Il cannabinolo (CBN) potrebbe supportare l’organismo e contribuire alla prevenzione e al trattamento delle malattie neurodegenerative correlate all’età, in primis l’Alzheimer. Ecco tutti i dettagli dello studio.
Che cos’è il cannabinolo
Il cannabinolo, anche noto come CBN, è uno dei principali principi attivi della cannabis, anche se uno dei meno noti tra i consumatori. La sua estrazione non avviene direttamente dalle infiorescenze, ma deriva dal processo di ossidazione e decomposizione del THC.
Privo di effetti psicotici, il CBN è spesso usato per i suoi effetti calmanti e rilassanti — tanto che spesso viene usato come sedativo o per migliorare la qualità del sonno —, ha proprietà analgesiche, anticonvulsivanti e neuroprotettive e ha una particolare affinità con i recettori CB2 presenti nell’organismo. Secondo studi recenti, inoltre, il CBN potrebbe stimolare anche la crescita del tessuto osseo, favorendo progressivamente la rigenerazione delle fratture, e potrebbe rivelarsi un ottimo trattamento per arginare i disturbi provocati dalla SLA e da altre malattie degenerative. Gli ultimi a studiare queste proprietà sono stati i ricercatori del Salk Institute for Biological Studies.
CBN contro le malattie neurodegenerative: lo studio
Attraverso lo studio, disponibile anche su ScienceDirect e intitolato “Cannabinol inhibits oxytosis/ferroptosis by directly targeting mitochondria independently of cannabinoid receptors”, i ricercatori del Salk Institute hanno scoperto che il cannabinolo protegge le cellule nervose dal danno ossidativo, un fattore che influisce pesantemente sulla morte cellulare.
“Il cannabinolo protegge i neuroni da stress ossidativo e morte cellulare, due dei principali fattori che contribuiscono alla malattia di Alzheimer”, ha spiegato Pamela Maher, direttrice del laboratorio di neurobiologia cellulare del Salk Institute. “Questa scoperta potrebbe un giorno portare allo sviluppo di nuove terapie per curare questa malattia e altri disturbi neurodegenerativi, come la malattia di Parkinson”.

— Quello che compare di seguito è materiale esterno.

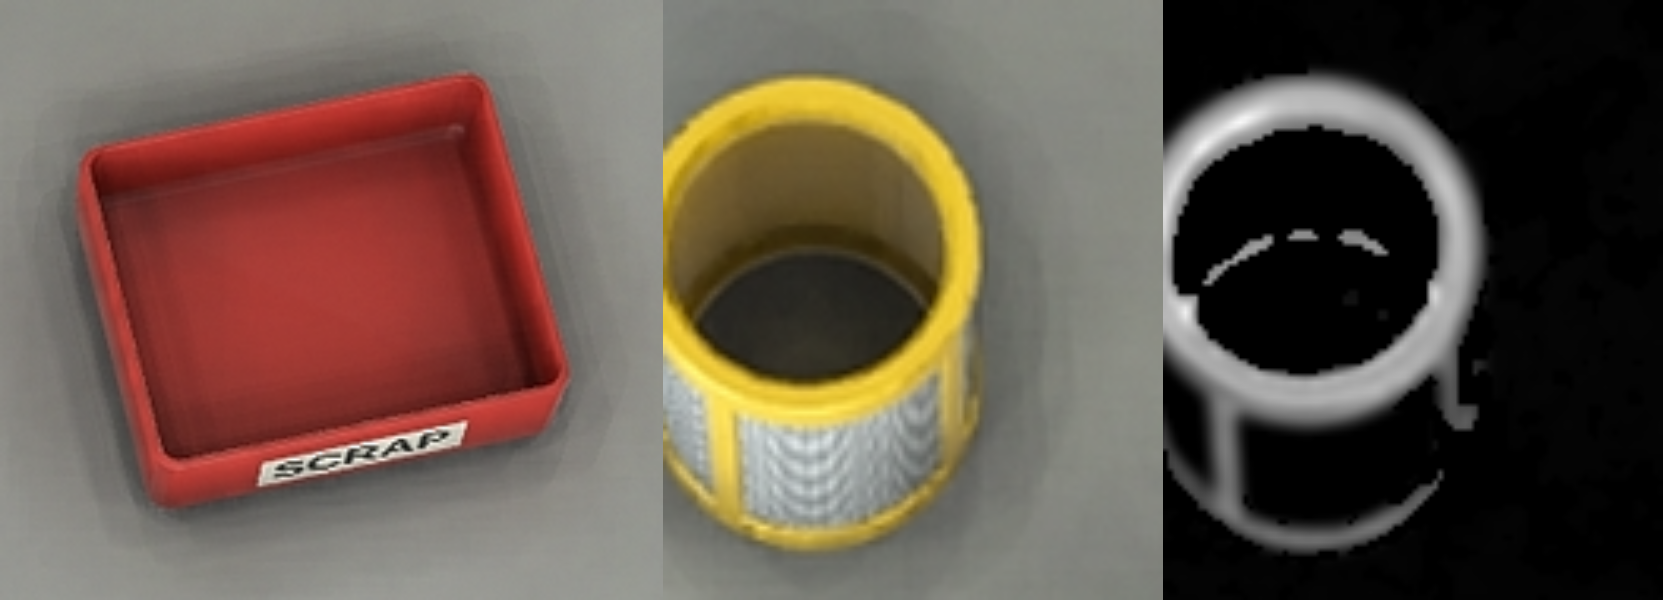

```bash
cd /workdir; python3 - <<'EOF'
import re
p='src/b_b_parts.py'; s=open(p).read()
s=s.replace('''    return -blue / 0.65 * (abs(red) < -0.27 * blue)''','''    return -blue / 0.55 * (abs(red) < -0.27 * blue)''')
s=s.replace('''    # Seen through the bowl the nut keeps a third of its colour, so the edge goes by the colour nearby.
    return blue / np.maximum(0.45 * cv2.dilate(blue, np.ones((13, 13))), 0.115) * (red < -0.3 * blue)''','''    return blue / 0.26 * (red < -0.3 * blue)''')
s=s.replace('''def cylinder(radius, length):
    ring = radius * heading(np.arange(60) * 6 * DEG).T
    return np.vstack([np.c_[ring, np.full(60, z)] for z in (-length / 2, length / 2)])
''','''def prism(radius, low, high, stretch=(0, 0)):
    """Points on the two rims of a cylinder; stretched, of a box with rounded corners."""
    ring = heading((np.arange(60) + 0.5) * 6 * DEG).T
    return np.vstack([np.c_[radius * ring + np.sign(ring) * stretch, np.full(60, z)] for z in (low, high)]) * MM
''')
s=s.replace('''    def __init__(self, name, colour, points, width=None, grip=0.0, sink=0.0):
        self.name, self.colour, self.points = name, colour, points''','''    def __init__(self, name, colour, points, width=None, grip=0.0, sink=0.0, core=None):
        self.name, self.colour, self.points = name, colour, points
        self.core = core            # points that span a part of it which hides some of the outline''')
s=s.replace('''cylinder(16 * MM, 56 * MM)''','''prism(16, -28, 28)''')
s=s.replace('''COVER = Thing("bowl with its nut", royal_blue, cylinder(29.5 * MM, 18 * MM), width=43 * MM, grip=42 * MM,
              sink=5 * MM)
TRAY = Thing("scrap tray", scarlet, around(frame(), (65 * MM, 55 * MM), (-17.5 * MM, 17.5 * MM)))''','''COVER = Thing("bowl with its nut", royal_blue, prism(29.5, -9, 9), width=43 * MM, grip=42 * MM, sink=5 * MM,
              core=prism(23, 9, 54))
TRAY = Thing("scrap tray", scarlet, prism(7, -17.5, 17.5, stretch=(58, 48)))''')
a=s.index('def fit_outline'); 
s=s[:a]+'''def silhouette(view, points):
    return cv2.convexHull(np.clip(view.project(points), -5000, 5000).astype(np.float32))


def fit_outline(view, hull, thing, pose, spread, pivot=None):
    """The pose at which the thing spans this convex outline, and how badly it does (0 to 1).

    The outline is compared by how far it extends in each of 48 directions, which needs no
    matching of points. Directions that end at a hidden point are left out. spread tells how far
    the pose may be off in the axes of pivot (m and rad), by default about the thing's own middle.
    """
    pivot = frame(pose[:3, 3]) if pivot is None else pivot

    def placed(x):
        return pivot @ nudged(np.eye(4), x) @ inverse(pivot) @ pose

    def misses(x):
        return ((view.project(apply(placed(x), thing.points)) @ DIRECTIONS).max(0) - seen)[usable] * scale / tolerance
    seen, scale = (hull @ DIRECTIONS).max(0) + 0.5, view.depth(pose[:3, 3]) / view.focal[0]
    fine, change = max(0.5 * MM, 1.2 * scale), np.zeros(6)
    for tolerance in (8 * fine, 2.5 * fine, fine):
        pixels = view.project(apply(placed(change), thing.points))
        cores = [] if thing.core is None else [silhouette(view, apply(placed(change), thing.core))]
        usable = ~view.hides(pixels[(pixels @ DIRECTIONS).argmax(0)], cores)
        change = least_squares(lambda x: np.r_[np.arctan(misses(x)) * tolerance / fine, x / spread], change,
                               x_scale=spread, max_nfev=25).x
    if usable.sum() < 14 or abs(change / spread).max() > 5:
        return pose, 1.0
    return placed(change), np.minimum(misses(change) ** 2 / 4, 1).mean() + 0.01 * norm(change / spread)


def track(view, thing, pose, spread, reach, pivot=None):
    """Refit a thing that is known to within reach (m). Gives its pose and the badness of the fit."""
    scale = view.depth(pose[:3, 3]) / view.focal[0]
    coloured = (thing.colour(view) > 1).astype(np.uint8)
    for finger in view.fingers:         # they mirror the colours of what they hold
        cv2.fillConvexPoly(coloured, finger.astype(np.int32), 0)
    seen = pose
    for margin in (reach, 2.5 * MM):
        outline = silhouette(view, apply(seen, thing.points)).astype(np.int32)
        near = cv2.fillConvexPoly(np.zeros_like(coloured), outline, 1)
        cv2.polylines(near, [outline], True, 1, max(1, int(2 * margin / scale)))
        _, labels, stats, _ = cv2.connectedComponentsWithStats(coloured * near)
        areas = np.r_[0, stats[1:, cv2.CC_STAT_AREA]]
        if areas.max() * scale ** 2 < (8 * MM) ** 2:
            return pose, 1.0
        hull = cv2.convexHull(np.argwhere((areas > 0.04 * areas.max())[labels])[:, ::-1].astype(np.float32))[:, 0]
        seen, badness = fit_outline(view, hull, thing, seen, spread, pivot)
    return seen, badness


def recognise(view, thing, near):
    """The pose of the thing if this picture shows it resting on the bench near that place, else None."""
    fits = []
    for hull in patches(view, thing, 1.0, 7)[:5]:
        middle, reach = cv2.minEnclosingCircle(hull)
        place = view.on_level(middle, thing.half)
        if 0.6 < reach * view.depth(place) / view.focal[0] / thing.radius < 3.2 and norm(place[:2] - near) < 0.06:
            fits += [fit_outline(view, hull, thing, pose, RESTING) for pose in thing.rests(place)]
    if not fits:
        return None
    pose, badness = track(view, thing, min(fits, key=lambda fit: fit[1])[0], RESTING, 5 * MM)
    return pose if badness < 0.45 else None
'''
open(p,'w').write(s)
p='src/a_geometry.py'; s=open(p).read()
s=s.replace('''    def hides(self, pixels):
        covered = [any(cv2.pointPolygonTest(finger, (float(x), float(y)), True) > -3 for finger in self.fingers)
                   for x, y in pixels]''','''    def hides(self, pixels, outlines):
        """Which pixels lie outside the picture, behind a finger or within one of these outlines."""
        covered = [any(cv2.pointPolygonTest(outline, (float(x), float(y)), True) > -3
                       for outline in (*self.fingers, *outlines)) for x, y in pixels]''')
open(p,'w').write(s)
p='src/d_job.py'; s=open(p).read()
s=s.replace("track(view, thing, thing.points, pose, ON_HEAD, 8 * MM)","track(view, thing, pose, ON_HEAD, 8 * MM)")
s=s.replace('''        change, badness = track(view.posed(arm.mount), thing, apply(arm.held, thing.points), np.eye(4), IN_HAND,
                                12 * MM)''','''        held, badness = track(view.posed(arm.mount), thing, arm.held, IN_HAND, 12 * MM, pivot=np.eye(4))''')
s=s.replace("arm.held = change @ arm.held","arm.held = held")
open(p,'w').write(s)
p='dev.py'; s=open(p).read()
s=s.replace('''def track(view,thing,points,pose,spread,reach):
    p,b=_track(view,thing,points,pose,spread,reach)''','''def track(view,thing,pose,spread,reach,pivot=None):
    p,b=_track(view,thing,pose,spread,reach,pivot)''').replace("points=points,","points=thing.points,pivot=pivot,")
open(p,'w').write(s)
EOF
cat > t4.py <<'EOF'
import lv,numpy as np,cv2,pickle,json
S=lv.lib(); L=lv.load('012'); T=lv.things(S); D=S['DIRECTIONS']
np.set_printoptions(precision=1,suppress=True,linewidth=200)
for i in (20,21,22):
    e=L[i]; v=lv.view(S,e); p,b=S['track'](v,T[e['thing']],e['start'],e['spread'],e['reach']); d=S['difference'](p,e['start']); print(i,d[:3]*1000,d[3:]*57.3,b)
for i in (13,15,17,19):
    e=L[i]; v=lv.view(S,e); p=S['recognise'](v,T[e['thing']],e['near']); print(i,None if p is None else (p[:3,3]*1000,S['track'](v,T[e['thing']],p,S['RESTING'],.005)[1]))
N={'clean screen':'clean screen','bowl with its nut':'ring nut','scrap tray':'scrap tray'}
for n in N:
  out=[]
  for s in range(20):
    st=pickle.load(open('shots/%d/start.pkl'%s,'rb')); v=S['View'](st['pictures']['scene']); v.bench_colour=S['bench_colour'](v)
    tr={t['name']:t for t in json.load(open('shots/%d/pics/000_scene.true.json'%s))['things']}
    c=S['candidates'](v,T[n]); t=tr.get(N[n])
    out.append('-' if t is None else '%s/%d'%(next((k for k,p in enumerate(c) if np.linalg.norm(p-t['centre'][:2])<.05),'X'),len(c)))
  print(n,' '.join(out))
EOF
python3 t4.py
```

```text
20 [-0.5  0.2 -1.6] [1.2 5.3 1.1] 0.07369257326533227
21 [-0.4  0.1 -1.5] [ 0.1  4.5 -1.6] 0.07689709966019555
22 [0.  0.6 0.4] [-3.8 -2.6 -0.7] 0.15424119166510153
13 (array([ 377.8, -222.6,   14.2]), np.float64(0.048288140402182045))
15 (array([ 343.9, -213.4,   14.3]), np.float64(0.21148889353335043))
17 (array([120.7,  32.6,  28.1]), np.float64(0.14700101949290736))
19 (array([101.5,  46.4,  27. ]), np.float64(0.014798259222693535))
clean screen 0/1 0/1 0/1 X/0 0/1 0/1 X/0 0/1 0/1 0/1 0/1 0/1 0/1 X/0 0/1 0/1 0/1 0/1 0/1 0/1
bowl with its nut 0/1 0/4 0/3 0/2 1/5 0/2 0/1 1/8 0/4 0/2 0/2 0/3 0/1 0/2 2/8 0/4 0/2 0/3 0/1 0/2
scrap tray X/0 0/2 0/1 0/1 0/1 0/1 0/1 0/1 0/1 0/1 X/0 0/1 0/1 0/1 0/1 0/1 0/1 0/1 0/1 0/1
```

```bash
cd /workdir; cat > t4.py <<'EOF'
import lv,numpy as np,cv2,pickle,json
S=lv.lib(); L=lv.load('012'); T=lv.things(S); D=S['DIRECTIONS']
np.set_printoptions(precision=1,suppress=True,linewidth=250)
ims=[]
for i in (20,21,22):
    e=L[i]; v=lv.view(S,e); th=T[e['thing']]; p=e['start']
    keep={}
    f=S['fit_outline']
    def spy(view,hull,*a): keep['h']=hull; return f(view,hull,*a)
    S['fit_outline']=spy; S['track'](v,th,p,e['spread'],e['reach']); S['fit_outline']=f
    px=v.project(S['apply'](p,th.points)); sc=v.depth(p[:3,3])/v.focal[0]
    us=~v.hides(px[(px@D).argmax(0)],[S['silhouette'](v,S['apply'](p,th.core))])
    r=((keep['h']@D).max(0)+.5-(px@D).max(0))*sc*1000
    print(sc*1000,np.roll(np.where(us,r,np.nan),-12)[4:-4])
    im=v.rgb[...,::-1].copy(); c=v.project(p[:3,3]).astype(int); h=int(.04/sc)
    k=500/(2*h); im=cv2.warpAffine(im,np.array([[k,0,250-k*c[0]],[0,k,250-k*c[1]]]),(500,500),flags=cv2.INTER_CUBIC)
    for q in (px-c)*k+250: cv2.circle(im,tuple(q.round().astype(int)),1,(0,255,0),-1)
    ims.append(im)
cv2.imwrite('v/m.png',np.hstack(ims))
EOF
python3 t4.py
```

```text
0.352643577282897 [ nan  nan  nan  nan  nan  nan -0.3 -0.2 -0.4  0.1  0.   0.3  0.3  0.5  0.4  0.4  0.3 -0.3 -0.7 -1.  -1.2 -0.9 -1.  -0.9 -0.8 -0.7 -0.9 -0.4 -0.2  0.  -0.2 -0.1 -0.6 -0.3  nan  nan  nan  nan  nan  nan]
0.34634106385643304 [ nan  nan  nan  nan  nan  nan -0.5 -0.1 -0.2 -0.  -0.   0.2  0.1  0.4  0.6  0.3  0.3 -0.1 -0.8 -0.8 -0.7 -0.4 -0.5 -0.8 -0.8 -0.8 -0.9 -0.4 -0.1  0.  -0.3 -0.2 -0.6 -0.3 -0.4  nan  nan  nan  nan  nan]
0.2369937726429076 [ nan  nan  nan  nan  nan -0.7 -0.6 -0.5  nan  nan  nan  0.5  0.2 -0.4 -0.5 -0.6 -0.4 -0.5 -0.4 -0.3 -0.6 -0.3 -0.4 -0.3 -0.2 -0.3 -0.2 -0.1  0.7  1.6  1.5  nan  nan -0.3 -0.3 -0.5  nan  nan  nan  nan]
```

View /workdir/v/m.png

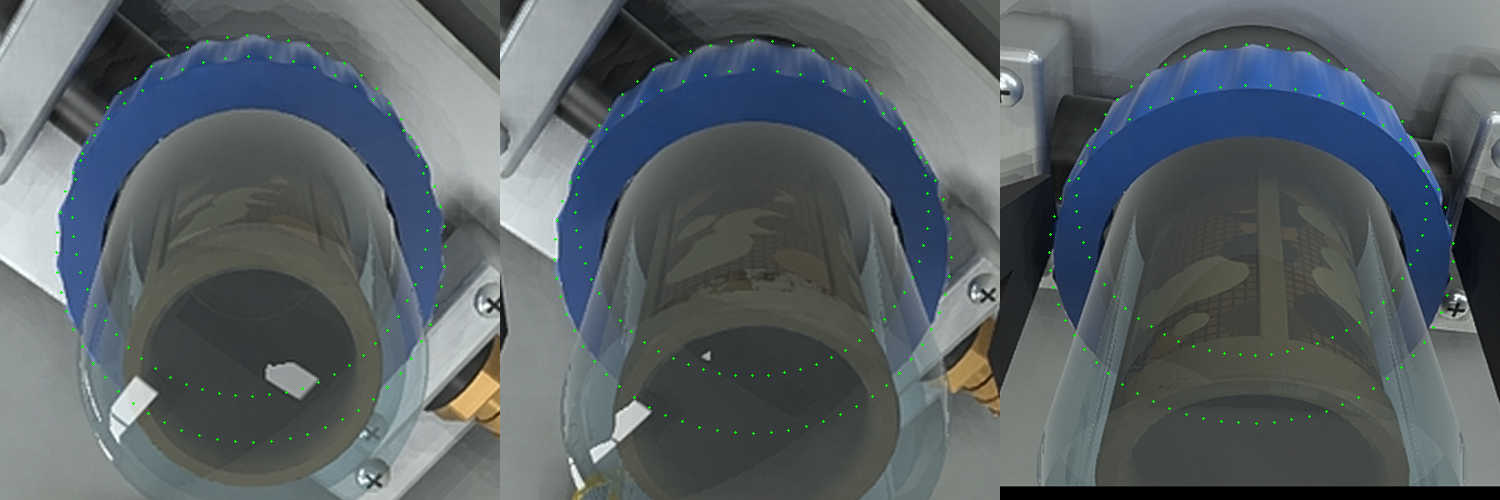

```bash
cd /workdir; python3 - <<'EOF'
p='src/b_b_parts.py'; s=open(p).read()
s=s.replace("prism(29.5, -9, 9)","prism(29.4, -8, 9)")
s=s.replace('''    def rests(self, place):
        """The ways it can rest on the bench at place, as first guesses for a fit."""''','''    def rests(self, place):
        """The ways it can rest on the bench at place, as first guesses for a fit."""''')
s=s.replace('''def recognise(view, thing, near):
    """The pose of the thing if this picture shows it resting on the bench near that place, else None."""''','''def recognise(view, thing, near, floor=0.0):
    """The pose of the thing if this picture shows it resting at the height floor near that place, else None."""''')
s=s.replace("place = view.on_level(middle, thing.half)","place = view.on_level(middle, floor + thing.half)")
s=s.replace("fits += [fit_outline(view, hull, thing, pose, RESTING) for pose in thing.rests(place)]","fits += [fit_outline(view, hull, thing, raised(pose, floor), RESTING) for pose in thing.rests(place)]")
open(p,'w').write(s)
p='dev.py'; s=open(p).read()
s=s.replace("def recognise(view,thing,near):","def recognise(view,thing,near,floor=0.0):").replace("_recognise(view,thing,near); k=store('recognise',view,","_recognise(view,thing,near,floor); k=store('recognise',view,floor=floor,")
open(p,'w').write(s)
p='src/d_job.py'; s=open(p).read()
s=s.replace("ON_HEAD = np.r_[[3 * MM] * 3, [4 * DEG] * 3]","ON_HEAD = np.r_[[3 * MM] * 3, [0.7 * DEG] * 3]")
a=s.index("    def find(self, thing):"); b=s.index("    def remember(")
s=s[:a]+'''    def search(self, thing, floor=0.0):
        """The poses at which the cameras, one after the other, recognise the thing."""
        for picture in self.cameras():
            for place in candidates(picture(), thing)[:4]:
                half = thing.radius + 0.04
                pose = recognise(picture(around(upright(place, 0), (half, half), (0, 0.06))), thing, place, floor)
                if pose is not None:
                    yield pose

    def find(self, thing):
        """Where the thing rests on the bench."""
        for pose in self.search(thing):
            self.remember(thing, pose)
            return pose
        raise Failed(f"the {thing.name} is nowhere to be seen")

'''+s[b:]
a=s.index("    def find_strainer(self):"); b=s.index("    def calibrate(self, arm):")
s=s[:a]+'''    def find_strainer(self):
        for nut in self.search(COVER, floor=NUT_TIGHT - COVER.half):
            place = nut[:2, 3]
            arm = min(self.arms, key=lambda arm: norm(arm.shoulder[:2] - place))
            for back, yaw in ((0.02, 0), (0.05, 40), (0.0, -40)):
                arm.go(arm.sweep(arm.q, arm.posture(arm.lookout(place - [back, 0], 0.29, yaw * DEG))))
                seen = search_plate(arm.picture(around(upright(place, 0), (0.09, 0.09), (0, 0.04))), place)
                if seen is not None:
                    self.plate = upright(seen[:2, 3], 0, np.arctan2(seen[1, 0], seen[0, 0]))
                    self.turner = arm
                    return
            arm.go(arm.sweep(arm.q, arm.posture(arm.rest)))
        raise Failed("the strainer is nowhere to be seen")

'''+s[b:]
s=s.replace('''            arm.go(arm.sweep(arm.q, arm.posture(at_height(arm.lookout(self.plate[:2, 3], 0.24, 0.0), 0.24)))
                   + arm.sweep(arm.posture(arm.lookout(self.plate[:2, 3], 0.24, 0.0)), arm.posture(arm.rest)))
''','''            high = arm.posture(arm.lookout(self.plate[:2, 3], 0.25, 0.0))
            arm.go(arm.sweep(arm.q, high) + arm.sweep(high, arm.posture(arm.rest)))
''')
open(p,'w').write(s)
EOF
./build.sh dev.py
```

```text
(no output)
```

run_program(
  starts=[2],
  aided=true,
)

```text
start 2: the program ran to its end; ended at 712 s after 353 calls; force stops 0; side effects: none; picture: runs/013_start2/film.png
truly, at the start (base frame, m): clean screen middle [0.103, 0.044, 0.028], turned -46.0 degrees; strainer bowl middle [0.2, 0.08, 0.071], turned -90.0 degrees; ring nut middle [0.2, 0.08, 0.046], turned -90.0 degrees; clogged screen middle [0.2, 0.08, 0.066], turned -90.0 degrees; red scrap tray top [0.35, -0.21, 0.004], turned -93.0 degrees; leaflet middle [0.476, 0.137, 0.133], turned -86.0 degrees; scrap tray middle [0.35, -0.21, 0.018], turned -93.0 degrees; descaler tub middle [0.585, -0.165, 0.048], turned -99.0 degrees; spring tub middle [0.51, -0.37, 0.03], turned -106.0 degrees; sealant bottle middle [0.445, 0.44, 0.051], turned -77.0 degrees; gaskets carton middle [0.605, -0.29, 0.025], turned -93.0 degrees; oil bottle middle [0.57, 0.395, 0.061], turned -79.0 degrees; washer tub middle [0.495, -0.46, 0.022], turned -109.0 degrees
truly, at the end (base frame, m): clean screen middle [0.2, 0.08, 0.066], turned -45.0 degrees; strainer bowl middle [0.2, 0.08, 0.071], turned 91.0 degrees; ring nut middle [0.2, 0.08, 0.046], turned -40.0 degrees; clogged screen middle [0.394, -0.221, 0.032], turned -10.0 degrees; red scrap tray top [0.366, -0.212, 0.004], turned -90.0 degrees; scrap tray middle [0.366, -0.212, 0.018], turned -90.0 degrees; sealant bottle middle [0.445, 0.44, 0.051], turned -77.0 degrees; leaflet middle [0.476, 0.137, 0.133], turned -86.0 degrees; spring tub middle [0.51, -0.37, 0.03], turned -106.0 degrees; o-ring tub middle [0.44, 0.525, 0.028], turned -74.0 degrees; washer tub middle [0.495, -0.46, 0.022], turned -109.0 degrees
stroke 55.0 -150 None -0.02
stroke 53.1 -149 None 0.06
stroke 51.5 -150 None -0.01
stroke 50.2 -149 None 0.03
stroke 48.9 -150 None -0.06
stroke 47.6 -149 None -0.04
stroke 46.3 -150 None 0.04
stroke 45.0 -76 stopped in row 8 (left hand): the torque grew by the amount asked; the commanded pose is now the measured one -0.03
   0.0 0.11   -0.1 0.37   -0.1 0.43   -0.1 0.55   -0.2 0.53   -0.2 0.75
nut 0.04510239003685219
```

Focus dello studio il processo di ossitosi-ferroptosi, che, attivato dalla perdita graduale dell’antiossidante glutatione, con conseguente danno cellulare neuronale e la morte mediante ossidazione lipidica, potrebbe essere all’origine della malattia di Alzheimer.
Cannabinolo contro le malattie neurodegenerative: i risultati dello studio
I risultati dello studio hanno dimostrato che il CBN agisce proteggendo i mitocondri, organelli cellulari di forma generalmente allungata presenti all’interno delle cellule e noti come “centraline energetiche”, poiché capaci di produrre grandi quantità della molecola ATP (adenosina tri-fosfato), che ha il compito di trasportare e fornire alle cellule l’energia necessaria per le loro funzioni. Se da una parte l’ossidazione danneggia i mitocondri, dall’altra il CBN impedisce agli stessi di danneggiarsi e permette loro di continuare a funzionare correttamente. Per convalidare i risultati, il team ha riprodotto il fenomeno sulle cellule nervose senza mitocondri; In questo caso, il CBN non aveva più un effetto protettivo.
“Siamo stati in grado di mostrare direttamente che il mantenimento della funzione mitocondriale è specificamente legato agli effetti protettivi del composto”, ha continuato Maher. “La disfunzione mitocondriale, inoltre, è coinvolta in cambiamenti in vari tessuti, non solo nel cervello e nell’invecchiamento, quindi il fatto che questo composto sia in grado di mantenere la funzione mitocondriale suggerisce che potrebbe avere benefici che vanno oltre il contesto della malattia di Alzheimer”, ha detto Maher.
A questa si aggiunge un’altra scoperta del team. Dall’analisi è emerso che il cannabinolo non ha attivato i recettori della cannabis, all’origine della risposta psicoattiva cannabinoide, il che significa che può essere somministrato anche senza sfruttare l’effetto psicotropo della pianta.
“Il CBN non è una sostanza controllata come il THC, la principale componente psicotropa della cannabis, ed è stato dimostrato che non è un pericolo per gli animali e gli umani”, ha aggiunto Zhibin Liang, ricercatore coinvolto nel progetto, che sottolinea così l’importanza e la possibilità di sviluppare nuove terapie. “Poiché il CBN opera indipendentemente dai recettori di cannabinoidi, questo potrebbe anche agire in un’ampia varietà di cellule, con un significativo potenziale terapeutico sotto numerosi punti di vista”.